The worldwide storage software market showed record revenues for the fourth quarter of 2011, according to IDC, with sales increasing by 10.5 percent year-on-year to just under $3.8 billion (£2.4 billion).
Results for the full year were up 11.6 percent to $14.16 billion, IDC said.
EMC was the top vendor for the quarter, with more than 25.7 percent of the market, followed by IBM with 19.8 percent and Symantec with 15.4 percent, according to IDC.
The two top-growing segments were storage device management software and data protection and recovery software, with revenues up 17.3 percent and 13.8 percent respectively, IDC said.
The spread of virtualisation was the key to driving sales of data protection and recovery software, according to IDC analysts.

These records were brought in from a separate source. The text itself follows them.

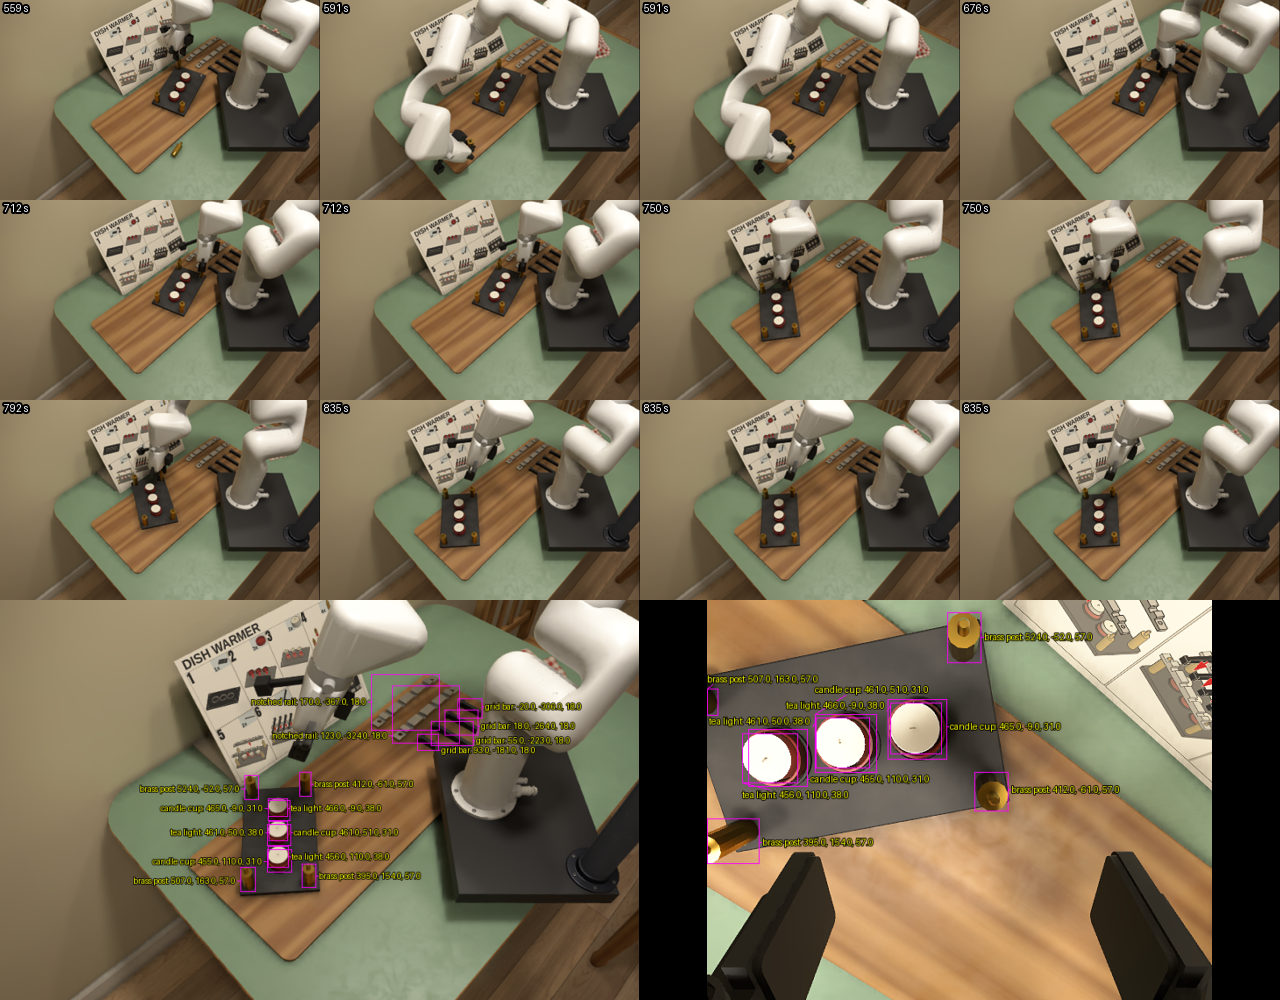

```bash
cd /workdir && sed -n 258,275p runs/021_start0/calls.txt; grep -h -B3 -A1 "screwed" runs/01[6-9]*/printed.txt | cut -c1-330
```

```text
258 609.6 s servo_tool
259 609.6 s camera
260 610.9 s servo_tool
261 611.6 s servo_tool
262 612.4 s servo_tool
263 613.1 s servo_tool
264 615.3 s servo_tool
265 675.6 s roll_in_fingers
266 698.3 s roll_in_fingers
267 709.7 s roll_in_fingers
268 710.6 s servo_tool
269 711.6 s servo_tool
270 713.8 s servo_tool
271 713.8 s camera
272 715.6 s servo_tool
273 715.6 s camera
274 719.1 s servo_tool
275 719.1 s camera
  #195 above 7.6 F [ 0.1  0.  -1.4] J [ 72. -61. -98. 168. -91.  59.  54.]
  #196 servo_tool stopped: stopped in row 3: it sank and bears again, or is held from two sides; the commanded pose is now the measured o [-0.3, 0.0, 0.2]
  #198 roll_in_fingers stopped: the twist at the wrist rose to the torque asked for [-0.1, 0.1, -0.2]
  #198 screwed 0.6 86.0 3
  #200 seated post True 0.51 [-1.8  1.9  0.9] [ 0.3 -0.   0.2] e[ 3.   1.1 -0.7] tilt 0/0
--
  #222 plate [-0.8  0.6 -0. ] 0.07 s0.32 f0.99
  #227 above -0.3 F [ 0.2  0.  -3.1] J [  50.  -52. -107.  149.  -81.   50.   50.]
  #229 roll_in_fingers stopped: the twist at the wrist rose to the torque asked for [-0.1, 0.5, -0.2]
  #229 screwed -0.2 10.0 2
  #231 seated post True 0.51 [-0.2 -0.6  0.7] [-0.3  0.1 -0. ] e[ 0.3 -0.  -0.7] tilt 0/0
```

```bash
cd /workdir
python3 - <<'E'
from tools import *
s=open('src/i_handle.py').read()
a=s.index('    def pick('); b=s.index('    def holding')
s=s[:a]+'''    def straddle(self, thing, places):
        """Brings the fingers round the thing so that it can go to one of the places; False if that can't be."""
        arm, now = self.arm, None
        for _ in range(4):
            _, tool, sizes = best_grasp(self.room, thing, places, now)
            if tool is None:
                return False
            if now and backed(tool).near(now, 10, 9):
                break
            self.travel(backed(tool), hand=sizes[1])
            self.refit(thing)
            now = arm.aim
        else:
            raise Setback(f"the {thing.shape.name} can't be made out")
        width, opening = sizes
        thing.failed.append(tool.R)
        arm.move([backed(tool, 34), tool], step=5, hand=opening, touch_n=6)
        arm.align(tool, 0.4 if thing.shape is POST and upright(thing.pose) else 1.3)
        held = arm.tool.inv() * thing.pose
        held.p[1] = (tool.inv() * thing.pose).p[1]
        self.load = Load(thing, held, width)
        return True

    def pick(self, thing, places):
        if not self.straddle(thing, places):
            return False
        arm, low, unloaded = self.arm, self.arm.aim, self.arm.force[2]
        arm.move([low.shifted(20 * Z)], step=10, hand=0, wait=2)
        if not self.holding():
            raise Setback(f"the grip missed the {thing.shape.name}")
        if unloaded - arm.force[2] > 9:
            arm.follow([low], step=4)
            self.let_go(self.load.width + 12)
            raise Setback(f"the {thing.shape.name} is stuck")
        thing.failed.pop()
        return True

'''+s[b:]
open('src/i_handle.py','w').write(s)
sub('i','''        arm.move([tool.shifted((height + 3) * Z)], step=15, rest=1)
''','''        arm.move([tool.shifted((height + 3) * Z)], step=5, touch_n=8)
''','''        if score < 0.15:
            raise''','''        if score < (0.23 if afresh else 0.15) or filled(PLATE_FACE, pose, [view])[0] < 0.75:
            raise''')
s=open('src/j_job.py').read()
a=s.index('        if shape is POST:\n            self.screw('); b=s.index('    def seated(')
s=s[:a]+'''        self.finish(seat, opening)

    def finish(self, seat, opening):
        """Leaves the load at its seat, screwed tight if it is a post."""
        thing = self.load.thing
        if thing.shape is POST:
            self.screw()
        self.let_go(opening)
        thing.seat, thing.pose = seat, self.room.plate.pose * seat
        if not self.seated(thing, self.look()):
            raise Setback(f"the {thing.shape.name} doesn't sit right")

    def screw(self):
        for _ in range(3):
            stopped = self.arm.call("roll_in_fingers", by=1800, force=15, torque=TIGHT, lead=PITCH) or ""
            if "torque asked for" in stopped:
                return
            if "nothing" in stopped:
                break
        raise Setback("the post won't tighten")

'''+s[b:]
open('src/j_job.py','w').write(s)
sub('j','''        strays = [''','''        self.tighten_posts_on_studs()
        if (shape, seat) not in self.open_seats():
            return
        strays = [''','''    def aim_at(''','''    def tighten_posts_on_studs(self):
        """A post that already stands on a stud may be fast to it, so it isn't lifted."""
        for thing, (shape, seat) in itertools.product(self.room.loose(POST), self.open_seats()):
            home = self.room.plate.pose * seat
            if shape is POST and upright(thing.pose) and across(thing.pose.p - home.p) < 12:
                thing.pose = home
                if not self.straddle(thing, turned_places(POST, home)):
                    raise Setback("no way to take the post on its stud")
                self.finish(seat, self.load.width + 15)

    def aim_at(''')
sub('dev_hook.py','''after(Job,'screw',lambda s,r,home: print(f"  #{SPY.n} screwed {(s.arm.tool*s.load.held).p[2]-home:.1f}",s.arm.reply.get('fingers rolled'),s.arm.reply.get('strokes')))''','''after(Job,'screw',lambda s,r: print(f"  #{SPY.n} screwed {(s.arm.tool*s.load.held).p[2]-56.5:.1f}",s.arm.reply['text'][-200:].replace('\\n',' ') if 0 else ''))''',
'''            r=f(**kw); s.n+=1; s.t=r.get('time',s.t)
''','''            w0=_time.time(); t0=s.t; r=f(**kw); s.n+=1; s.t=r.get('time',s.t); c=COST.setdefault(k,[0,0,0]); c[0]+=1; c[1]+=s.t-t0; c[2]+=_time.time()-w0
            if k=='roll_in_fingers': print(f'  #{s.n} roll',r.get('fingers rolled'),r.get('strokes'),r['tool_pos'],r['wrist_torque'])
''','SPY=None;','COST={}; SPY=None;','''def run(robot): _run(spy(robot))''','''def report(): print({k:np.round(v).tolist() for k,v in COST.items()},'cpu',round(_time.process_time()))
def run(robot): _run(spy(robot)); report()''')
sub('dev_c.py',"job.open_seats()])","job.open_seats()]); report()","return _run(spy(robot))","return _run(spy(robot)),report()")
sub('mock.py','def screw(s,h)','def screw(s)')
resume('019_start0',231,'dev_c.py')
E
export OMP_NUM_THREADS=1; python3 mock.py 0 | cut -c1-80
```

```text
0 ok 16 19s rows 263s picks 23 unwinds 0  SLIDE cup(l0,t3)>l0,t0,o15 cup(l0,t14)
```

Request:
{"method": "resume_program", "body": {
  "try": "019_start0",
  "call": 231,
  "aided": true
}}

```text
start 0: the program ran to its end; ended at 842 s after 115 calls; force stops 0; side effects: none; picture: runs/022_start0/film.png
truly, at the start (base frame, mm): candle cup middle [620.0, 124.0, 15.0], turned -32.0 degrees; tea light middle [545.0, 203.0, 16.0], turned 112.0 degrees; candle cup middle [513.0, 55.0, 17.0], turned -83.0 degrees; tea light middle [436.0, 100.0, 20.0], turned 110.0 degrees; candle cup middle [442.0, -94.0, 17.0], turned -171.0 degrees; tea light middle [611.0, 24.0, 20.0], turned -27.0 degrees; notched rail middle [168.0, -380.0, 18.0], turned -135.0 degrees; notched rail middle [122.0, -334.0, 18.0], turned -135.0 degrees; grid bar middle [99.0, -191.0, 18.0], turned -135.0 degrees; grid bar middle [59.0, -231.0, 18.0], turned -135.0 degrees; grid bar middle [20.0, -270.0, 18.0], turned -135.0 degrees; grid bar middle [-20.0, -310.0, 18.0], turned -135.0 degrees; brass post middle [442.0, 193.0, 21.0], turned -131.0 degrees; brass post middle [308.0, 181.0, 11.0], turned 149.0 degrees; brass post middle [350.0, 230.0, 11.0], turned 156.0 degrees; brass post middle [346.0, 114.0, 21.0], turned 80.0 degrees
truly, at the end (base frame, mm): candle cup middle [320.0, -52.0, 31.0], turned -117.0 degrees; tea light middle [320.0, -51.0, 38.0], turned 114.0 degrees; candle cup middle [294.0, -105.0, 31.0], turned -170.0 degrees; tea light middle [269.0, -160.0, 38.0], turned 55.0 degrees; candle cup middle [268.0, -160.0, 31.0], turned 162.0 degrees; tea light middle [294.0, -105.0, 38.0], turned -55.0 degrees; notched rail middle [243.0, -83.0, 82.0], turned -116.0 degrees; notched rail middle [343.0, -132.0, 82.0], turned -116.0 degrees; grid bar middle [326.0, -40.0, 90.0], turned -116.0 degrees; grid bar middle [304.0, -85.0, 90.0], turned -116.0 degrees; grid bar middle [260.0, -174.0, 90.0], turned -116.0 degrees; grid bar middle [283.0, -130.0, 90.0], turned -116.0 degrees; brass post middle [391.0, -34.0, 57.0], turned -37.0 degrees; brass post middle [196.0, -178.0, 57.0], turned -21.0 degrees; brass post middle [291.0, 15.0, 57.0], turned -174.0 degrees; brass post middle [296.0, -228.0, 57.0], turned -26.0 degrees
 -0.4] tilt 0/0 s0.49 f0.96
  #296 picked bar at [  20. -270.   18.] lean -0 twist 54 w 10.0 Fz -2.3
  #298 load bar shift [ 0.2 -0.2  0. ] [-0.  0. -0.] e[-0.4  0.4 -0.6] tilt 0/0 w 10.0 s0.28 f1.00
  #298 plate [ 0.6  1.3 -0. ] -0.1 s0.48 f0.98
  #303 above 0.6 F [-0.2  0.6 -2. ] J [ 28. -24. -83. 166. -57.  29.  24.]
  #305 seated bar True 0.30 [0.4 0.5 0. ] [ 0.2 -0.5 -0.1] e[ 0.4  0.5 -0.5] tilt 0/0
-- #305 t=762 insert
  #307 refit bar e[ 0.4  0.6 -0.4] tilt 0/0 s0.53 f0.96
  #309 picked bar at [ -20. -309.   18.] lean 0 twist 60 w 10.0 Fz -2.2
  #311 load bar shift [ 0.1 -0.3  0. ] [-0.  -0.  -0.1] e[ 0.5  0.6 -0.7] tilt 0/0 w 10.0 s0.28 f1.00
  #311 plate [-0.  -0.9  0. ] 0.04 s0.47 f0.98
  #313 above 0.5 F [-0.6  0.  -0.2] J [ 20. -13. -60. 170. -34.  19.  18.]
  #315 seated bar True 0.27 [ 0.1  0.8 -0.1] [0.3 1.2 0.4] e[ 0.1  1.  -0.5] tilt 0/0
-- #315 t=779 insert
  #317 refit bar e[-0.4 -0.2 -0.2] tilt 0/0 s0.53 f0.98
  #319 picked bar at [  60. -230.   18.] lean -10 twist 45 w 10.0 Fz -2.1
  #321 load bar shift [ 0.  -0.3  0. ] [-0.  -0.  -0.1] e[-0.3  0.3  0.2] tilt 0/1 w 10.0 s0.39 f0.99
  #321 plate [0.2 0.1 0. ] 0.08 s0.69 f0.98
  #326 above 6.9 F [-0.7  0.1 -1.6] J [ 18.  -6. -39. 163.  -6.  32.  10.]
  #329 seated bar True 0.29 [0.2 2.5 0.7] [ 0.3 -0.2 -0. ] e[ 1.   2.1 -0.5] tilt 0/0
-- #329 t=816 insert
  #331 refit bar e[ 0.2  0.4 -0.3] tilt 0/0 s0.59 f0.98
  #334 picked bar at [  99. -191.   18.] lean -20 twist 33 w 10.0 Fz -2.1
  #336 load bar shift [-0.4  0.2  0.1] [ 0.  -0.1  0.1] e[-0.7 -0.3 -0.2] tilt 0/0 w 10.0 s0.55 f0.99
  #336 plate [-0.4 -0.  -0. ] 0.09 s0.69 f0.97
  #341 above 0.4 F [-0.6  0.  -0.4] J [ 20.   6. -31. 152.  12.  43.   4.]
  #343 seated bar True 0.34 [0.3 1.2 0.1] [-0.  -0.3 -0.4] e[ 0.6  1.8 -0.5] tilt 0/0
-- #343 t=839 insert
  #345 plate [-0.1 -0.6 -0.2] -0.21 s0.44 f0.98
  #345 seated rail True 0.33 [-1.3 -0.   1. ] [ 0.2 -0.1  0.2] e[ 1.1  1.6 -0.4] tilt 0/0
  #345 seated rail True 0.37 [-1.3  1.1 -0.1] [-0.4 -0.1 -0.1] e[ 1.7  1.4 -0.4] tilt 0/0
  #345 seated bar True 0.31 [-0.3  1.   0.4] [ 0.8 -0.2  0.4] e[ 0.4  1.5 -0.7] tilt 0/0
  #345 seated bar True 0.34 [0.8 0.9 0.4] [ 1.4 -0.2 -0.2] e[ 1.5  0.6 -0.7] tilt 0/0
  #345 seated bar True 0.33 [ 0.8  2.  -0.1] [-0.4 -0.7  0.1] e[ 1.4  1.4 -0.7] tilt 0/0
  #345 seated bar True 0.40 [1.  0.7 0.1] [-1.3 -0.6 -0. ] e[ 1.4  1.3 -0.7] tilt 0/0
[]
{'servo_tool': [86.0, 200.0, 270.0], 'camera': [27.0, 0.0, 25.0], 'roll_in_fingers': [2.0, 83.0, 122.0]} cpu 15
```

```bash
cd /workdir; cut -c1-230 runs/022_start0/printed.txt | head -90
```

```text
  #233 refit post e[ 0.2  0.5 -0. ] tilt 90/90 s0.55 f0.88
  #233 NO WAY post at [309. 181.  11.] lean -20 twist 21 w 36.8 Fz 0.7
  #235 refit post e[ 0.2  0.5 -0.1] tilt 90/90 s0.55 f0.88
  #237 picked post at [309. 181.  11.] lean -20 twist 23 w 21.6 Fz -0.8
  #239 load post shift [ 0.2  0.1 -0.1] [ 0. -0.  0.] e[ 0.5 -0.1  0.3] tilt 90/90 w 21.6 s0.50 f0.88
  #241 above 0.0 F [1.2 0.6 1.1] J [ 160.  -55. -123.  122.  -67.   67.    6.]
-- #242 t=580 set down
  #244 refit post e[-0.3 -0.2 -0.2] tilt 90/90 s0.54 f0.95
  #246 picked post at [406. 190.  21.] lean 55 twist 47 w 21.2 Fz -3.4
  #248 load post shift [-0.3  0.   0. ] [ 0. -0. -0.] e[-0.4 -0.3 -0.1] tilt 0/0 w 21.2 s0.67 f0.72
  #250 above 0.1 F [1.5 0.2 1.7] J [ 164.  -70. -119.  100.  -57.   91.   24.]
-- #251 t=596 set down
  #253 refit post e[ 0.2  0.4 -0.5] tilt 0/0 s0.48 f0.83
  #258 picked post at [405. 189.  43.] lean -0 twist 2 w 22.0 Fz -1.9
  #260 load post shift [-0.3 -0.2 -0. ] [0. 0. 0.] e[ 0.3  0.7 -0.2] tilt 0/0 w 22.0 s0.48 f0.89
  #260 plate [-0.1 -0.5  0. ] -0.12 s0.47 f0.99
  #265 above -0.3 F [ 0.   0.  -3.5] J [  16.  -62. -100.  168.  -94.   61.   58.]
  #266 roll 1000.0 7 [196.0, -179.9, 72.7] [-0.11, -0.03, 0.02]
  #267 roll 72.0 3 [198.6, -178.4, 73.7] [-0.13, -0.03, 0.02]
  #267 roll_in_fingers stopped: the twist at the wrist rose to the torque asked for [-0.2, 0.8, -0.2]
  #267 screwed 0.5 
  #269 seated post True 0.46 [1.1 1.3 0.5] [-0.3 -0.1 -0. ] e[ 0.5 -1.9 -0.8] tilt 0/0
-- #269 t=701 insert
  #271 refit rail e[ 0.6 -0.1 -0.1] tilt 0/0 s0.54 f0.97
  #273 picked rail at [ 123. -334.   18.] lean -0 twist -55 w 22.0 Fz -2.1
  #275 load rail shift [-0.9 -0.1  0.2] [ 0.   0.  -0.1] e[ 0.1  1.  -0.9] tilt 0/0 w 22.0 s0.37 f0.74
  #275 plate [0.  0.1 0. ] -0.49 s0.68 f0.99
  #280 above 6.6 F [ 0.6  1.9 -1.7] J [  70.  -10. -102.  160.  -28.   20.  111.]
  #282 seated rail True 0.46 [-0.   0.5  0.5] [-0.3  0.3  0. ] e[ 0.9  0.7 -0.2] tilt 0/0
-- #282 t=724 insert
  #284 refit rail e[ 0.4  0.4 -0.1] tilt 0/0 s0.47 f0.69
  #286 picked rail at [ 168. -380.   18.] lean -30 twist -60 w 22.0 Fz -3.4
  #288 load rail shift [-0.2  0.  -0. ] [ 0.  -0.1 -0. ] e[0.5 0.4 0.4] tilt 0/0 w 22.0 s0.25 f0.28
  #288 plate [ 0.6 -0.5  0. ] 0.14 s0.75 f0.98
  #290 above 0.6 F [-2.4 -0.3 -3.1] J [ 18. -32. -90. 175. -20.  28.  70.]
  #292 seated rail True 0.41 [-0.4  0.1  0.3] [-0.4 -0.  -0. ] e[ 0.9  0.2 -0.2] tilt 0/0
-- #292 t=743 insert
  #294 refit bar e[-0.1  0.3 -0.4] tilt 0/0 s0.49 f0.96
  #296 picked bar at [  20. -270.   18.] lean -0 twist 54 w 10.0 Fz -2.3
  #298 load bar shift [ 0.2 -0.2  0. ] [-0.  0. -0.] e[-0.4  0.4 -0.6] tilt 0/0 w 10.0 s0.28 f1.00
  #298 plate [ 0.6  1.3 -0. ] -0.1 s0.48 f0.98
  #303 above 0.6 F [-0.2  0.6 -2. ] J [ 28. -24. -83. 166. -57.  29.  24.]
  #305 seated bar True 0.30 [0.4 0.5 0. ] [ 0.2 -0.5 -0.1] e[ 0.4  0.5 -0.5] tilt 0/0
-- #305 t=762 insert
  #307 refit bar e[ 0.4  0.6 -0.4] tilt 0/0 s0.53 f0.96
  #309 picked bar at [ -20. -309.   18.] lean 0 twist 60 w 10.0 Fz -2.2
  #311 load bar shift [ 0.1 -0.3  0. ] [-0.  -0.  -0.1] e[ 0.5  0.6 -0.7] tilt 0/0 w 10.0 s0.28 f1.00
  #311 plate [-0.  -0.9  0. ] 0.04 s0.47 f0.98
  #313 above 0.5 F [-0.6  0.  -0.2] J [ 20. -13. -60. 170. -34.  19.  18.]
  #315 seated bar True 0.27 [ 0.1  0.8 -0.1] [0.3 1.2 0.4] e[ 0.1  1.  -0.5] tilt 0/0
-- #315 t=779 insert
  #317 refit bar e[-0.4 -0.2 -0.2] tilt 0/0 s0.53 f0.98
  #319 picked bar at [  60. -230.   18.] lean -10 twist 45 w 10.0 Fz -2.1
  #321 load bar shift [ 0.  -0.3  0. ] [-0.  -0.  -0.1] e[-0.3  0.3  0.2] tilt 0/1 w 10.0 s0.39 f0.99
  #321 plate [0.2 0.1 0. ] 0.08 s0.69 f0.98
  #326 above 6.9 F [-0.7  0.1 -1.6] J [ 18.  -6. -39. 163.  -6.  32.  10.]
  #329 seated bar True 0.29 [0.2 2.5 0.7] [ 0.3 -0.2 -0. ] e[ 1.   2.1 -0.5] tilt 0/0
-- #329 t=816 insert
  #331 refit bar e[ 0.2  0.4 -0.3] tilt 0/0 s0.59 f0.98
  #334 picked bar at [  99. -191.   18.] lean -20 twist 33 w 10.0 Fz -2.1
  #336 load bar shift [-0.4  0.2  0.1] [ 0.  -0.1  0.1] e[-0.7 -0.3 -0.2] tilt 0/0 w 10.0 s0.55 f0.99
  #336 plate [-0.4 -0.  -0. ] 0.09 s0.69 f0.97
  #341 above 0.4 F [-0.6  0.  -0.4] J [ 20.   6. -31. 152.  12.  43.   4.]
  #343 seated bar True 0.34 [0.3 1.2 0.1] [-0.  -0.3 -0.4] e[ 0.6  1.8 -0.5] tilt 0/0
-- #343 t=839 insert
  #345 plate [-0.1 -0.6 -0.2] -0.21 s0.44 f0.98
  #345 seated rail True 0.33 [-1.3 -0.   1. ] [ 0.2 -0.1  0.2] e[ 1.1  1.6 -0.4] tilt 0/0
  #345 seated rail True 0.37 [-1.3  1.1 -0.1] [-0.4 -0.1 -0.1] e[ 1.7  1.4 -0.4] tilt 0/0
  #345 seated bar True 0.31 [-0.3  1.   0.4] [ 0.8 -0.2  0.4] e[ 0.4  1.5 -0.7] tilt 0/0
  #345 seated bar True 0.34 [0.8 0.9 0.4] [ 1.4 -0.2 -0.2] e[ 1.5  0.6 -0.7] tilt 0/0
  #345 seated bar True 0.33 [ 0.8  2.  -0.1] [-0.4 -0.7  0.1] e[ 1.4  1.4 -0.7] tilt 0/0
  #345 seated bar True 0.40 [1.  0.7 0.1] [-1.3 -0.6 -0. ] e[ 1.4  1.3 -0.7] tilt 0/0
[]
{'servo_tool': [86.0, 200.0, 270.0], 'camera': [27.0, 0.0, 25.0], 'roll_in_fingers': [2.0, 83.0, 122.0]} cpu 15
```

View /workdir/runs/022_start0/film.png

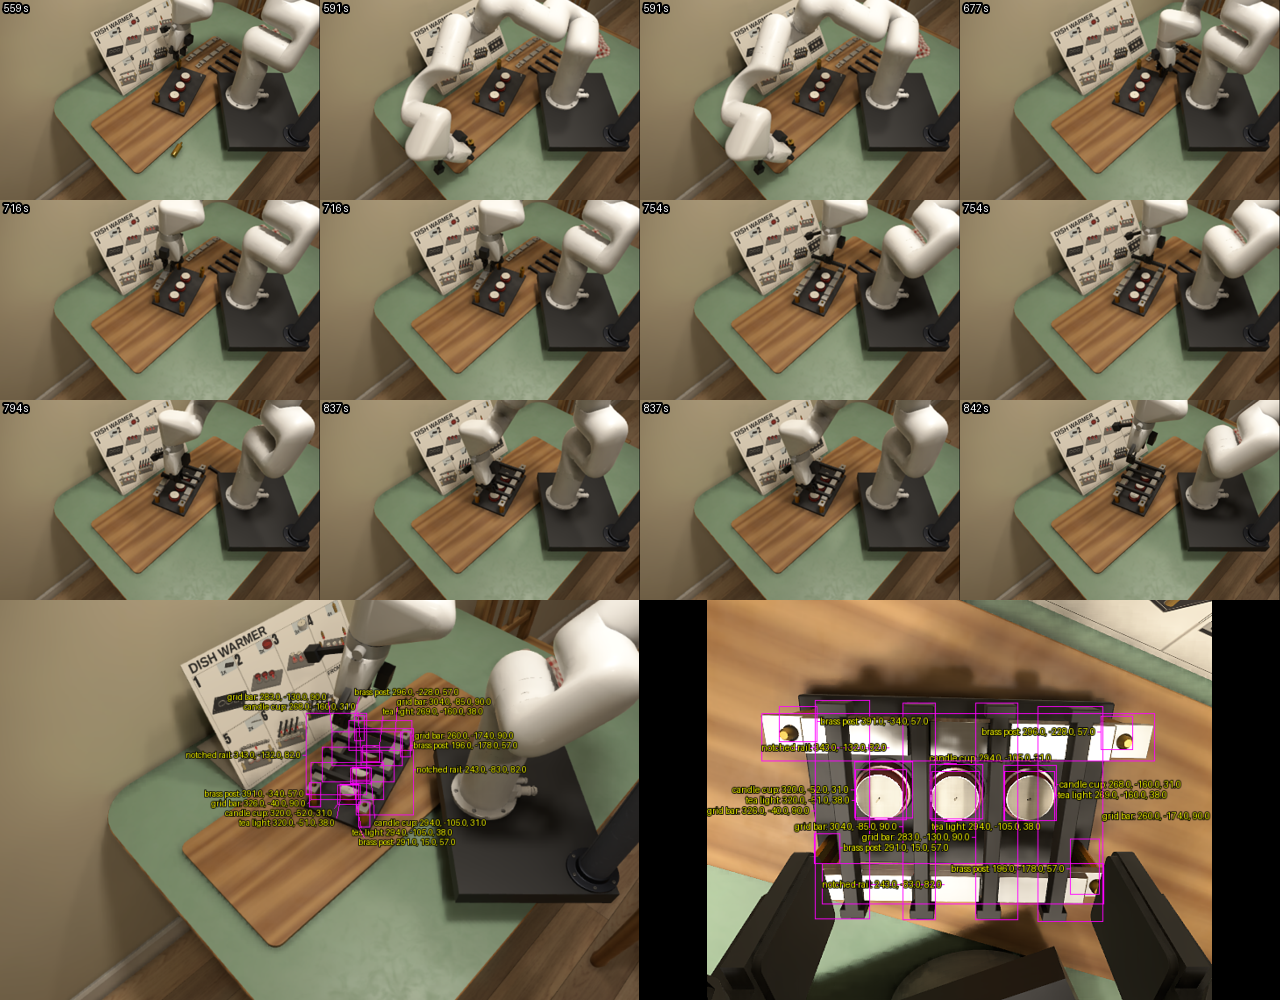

“Data protection and recovery sales benefited greatly by the challenges introduced by virtualisation, and the requirement to guarantee high standards of recovery point objective and recovery time objective within these environments,” stated IDC research director of storage and software Eric Sheppard.
Archiving software revenues grew by 12 percent for the full year and 7.3 percent for the fourth quarter.
IDC noted that market consolidation reshaped the storage software market in 2011, in particular with Autonomy’s acquisition of Iron Mountain and HP’s acquisition of Autonomy, which put HP into the No. 2 market share position after IBM.
A separate study released by TechNavio projected that the storage software market will grow at a compound annual rate of 7.5 percent over the next four years. But TechNavio warned that the consolidation of hardware and software vendors could hinder growth, as vendors risk losing their focus.
“Increasing operational costs due to lack of expertise could pose a challenge to the growth of this market,” TechNavio said in the report.